This package provides utilities for building a restful API for Laravel projects.

This package requires PHP >= 8.0, Laravel ^8.0, ^9.0, ^10.0 and ^11.0.

Setup

In order to enable error wrapping feature, you should update your app/Exceptions/Handler.php. Make Handler extends NycuCsit\LaravelRestfulUtils\Exceptions\Handler instead of original one.

And we suggest you add HttpApiException into the $dontReport list:

use NycuCsit\LaravelRestfulUtils\Exceptions\HttpApiException;

protected $dontReport = [
    HttpApiException::class,
];

Exceptions

We suggest throwing exceptions instead of returning a response to indicate the status.

These exceptions help you to give a well-wrapped error response:

Error Wrapping

When enabled, error responses are represented like this:

{
    "error": {
        "code": "CONFLICT_STATUS",
        "message": "You cannot update this resource because it was locked."
    }
}

The code should be a string to simply indicate the type of error. The client may use it as error identifier.

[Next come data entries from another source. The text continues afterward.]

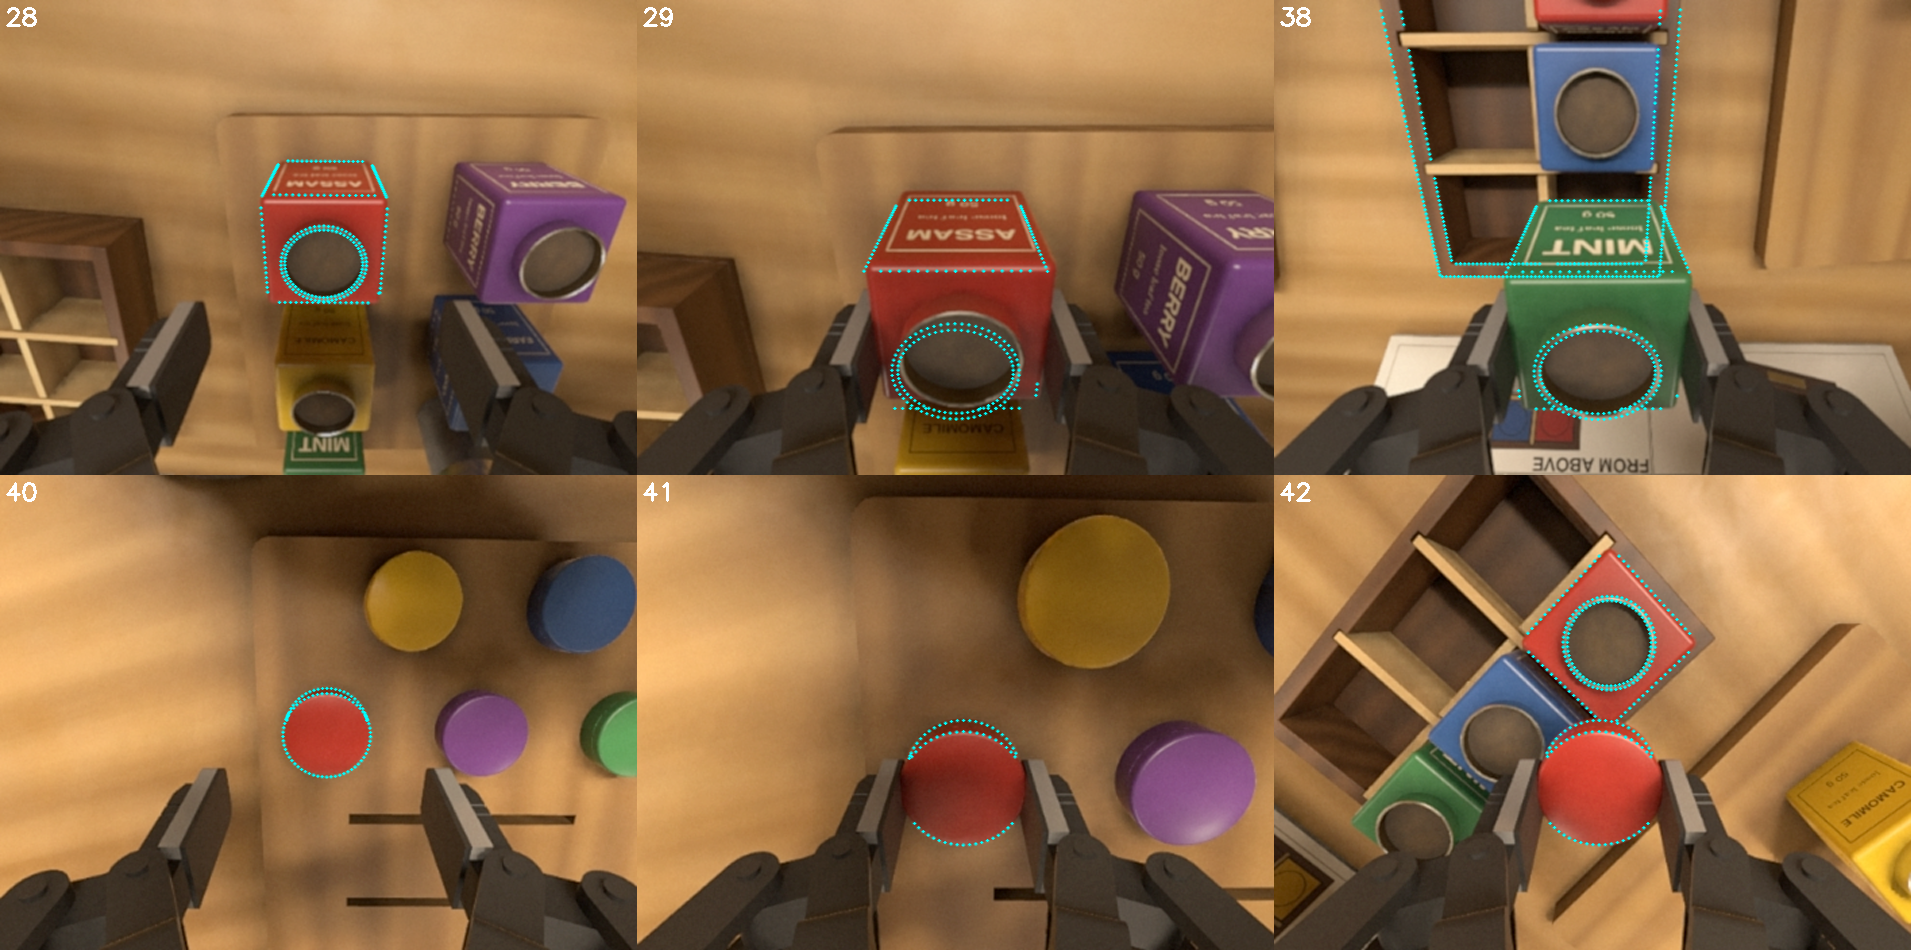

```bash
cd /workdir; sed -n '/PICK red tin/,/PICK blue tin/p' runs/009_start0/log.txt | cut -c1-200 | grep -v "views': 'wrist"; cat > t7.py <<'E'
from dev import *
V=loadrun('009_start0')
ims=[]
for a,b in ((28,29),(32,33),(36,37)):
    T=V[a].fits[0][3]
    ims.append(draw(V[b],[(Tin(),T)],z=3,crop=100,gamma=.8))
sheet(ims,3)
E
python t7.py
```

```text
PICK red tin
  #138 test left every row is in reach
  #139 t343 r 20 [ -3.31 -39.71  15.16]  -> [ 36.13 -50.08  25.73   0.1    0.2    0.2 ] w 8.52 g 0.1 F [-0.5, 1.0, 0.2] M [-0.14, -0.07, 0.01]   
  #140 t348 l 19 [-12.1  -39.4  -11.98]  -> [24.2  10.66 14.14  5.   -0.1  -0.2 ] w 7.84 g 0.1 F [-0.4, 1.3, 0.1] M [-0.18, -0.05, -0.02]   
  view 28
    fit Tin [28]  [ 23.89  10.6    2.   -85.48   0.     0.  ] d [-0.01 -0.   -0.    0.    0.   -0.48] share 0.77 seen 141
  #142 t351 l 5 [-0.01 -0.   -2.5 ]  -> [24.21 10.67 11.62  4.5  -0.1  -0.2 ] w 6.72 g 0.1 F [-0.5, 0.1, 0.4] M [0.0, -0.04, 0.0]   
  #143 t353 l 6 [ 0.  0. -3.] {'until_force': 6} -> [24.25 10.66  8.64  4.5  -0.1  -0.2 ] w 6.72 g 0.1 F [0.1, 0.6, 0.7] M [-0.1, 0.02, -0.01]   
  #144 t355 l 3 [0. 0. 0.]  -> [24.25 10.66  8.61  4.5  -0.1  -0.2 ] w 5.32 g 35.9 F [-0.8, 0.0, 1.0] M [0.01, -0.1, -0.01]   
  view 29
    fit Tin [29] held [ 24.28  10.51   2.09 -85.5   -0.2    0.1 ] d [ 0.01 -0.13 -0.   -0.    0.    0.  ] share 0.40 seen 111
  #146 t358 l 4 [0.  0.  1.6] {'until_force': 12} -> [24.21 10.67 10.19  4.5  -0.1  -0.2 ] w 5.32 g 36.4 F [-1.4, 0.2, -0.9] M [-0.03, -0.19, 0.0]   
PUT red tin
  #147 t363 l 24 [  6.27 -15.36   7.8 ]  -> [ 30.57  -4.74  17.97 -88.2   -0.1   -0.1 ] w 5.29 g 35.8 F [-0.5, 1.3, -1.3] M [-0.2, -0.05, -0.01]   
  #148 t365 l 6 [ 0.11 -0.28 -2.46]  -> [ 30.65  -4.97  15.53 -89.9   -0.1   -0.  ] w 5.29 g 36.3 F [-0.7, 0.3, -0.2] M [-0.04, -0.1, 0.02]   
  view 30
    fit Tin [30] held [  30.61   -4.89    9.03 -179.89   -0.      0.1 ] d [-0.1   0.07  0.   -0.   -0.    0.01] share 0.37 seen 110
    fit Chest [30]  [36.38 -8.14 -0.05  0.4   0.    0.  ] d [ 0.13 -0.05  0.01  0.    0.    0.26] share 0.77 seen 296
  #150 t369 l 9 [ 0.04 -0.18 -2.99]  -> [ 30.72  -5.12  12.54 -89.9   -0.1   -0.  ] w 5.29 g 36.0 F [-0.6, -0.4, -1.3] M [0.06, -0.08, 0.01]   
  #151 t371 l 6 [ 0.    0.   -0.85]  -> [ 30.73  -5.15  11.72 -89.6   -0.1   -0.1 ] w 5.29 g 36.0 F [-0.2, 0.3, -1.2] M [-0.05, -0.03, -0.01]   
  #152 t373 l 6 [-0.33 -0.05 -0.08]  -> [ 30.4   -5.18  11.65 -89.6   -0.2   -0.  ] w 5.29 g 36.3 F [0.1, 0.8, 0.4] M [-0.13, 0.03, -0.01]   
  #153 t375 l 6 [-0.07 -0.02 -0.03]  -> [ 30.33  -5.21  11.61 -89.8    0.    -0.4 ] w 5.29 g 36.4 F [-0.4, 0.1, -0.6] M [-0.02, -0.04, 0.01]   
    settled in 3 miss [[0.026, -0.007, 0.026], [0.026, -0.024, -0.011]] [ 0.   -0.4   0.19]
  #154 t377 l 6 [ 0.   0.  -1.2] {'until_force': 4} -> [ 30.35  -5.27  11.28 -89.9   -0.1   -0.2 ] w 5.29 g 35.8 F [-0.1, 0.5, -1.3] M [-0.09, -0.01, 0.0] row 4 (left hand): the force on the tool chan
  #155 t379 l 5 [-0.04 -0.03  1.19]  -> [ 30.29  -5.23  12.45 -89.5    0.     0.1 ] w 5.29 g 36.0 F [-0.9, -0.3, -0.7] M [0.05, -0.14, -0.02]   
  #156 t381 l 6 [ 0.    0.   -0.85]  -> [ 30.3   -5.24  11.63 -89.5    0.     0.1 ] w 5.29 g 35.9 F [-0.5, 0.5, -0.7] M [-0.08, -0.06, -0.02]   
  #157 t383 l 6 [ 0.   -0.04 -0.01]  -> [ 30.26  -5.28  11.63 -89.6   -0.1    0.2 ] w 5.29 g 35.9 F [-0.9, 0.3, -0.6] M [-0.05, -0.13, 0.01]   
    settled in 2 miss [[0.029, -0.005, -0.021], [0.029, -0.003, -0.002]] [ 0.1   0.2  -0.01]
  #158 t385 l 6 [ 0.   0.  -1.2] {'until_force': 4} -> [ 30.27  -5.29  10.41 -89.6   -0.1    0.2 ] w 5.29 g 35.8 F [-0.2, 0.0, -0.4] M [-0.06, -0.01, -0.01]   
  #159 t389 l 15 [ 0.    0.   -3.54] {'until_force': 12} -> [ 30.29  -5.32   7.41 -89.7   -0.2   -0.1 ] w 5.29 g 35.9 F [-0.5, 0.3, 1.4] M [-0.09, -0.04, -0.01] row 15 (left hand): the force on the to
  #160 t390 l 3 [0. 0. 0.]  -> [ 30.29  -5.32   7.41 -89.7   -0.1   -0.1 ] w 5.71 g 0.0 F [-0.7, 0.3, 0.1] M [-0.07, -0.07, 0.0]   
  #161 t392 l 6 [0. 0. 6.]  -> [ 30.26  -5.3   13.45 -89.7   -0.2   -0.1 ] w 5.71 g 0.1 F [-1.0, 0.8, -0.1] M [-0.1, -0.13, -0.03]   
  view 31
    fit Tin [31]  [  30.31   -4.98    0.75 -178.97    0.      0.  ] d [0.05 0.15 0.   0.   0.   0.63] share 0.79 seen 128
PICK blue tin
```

The message should be a human-readable string to show the reason or what happened. You may provide localized message.

API Controller

This package provides controllers for you to reduce many duplicated logics. Publish these controllers' base classes to your app/Http/Controller:

php artisan vendor:publish --tag=restful-controllers

Now, you can use ApiResourceController and ApiNestedResourceController in app/Http/Controller in your application. These controllers are designed to integrate with Laravel's built-in features:

So, we suggested you create a resource controller like this:

php artisan make:restful-controller UserController --model=User --requests

or for nested resource:

php artisan make:restful-controller PhotoController --model=Photo --parent=User --requests

Now, you may implement method stubs in your controller.

There are some properties can help you reduce passing arguments:

These properties are defined in Context trait.

Be careful!

Because of the route implicit binding, the action methods (show(), store(), update(), destroy(), index() if nested resource is used) from the API Controllers cannot get bindings, so you need write these action methods and call the parent version:

class PhotoController extends ApiResourceController
{

    public function index(Request $request)
    {
        parent::indexAction($request);
    }

    public function store(StorePhotoRequest $request)
    {
        parent::storeAction($request);
    }

    public function show(Request $request, Photo $photo)
    {
        parent::showAction($request, $photo);
    }

    public function update(UpdatePhotoRequest $request, Photo $photo)
    {
        parent::updateAction($request, $photo);
    }

    public function destroy(Request $request, Photo $photo)
    {
        parent::destroyAction($request, $photo)
    }

    // ...

If you use the make:restful-controller command, these methods are generated for you.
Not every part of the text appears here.